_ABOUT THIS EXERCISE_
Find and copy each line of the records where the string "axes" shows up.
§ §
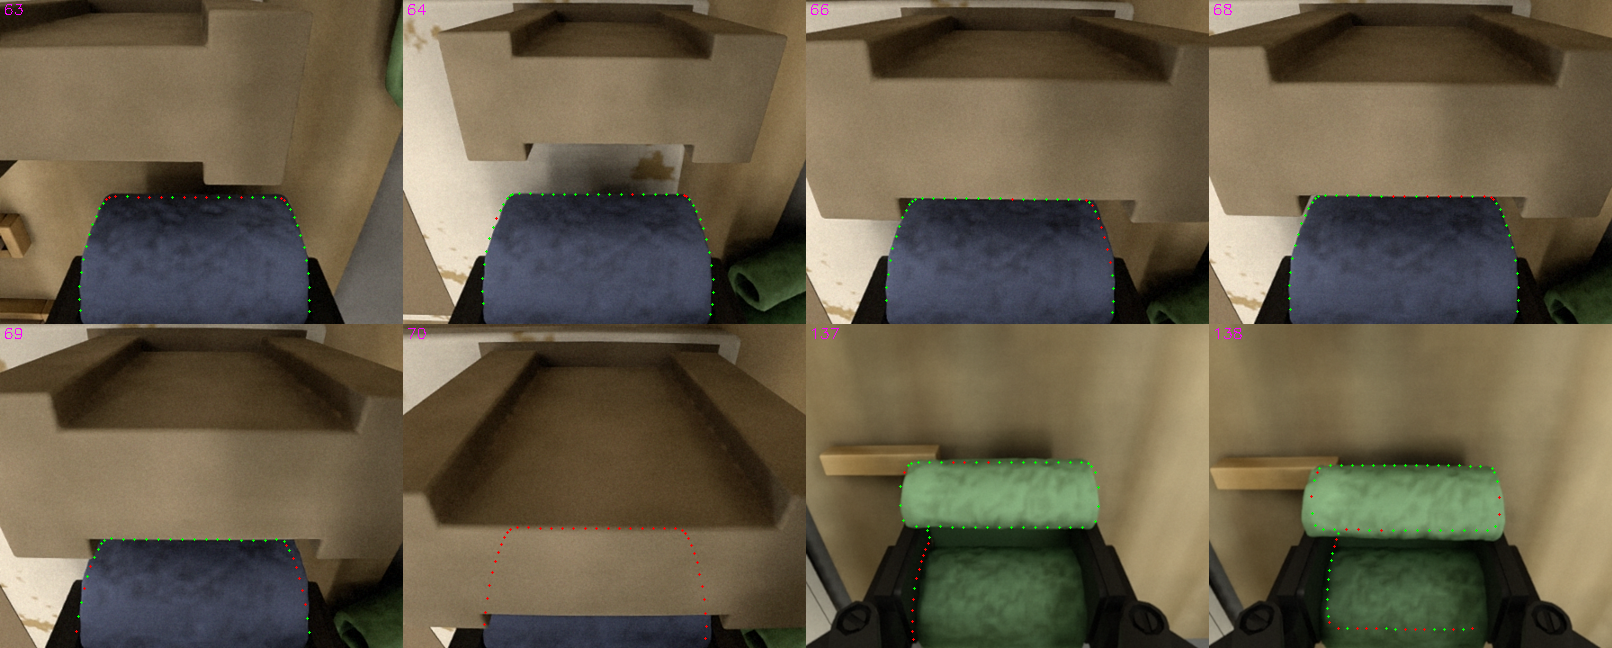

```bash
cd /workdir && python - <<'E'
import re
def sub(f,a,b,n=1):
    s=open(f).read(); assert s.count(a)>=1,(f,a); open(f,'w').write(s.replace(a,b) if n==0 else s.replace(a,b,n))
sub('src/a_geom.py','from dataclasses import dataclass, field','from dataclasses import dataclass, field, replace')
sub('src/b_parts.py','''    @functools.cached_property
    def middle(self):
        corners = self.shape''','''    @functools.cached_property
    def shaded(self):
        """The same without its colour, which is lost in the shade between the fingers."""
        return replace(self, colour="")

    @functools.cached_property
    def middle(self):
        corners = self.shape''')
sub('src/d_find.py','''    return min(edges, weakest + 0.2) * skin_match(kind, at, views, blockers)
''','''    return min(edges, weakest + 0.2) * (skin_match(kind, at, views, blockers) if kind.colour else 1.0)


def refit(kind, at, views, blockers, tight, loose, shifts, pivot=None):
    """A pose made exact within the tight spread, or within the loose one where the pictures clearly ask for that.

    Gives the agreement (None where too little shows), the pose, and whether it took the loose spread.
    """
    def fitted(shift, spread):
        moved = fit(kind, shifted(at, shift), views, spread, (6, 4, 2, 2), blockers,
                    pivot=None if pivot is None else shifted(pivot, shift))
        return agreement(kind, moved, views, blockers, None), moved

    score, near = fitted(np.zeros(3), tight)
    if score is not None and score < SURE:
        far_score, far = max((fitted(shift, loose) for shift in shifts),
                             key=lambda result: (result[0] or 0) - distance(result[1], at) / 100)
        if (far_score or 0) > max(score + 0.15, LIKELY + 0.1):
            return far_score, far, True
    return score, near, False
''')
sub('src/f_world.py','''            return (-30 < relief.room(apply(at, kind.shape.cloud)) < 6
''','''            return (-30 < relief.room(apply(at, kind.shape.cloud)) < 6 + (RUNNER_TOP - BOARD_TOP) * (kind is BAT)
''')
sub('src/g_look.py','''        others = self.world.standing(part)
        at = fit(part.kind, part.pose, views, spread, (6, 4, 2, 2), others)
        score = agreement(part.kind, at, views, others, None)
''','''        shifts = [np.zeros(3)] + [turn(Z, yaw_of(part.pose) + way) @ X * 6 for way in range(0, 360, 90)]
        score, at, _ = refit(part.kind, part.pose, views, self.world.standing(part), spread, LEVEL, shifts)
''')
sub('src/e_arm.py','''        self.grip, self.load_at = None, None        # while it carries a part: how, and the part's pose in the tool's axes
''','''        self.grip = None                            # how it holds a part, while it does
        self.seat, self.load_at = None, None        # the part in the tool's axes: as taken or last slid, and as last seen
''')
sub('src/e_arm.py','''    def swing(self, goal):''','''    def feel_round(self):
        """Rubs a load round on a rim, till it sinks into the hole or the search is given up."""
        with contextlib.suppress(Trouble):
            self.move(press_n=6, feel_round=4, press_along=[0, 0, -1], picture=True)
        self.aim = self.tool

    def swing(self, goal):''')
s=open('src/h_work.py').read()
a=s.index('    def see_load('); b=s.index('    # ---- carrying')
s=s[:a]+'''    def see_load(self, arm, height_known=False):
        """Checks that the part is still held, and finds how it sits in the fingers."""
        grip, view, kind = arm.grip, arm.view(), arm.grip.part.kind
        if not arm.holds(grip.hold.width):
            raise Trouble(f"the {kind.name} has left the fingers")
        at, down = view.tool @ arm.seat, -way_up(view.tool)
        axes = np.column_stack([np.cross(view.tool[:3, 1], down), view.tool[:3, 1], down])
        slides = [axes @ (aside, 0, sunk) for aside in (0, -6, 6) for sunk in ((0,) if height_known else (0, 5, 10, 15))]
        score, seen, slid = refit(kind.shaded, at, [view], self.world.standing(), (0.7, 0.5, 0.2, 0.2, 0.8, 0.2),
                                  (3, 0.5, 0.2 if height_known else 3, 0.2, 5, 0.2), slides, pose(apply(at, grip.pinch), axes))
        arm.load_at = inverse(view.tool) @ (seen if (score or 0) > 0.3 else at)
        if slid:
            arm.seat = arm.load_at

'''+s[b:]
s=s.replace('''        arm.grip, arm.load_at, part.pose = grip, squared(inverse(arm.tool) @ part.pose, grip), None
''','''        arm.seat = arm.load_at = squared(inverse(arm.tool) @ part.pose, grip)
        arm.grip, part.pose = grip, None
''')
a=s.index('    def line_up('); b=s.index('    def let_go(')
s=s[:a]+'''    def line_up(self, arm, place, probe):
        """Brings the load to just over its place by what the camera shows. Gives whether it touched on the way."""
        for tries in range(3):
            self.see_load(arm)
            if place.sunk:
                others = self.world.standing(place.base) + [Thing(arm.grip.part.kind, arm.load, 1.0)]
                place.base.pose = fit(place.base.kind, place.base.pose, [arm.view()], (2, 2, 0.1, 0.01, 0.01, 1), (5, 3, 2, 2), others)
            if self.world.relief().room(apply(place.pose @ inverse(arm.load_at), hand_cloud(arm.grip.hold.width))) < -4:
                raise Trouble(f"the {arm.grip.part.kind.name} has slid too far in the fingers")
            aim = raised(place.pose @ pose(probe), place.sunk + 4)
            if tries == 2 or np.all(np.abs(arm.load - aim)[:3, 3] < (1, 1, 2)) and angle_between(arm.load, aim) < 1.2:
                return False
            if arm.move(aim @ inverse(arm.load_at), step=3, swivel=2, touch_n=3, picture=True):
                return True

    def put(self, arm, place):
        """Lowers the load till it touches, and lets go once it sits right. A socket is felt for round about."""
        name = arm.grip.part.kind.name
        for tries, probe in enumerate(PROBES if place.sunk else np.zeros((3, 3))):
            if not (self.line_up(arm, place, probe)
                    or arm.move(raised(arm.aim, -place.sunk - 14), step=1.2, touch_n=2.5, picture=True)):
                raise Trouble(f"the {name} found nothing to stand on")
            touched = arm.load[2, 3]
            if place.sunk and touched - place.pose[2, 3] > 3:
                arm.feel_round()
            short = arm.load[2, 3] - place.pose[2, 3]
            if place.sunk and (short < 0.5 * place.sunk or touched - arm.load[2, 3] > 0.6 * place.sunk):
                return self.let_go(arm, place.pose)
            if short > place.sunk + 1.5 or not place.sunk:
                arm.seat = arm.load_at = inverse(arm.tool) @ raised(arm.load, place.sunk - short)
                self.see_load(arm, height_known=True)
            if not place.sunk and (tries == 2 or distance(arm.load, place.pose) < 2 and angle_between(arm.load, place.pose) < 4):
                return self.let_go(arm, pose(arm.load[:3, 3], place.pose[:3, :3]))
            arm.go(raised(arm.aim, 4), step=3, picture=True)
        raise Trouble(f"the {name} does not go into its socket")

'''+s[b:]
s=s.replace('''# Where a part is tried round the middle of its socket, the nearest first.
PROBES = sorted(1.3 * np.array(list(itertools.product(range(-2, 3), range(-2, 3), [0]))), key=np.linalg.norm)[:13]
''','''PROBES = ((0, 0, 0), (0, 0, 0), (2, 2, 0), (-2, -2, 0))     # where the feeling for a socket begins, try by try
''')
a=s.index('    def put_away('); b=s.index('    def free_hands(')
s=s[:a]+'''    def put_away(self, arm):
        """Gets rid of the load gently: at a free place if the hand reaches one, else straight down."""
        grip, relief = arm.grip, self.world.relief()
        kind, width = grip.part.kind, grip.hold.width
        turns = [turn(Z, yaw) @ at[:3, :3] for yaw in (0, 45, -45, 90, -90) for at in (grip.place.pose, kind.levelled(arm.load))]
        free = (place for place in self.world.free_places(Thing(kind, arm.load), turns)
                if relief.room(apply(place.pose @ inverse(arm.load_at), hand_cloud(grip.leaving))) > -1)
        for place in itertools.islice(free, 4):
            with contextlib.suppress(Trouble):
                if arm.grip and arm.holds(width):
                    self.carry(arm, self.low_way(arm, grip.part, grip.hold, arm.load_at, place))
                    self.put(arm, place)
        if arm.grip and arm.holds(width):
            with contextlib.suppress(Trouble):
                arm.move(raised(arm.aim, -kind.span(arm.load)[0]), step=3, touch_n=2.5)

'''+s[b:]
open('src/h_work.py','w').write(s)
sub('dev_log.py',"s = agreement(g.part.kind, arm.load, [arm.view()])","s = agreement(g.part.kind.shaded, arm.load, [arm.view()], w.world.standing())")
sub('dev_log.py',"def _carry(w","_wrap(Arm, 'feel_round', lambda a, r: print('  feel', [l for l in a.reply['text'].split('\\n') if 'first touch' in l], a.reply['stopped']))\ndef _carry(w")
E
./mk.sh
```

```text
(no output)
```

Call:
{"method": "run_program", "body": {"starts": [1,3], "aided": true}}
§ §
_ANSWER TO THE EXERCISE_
sub('src/e_arm.py','''        self.grip, self.load_at = None, None        # while it carries a part: how, and the part's pose in the tool's axes
        self.seat, self.load_at = None, None        # the part in the tool's axes: as taken or last slid, and as last seen
        axes = np.column_stack([np.cross(view.tool[:3, 1], down), view.tool[:3, 1], down])
        slides = [axes @ (aside, 0, sunk) for aside in (0, -6, 6) for sunk in ((0,) if height_known else (0, 5, 10, 15))]
                                  (3, 0.5, 0.2 if height_known else 3, 0.2, 5, 0.2), slides, pose(apply(at, grip.pinch), axes))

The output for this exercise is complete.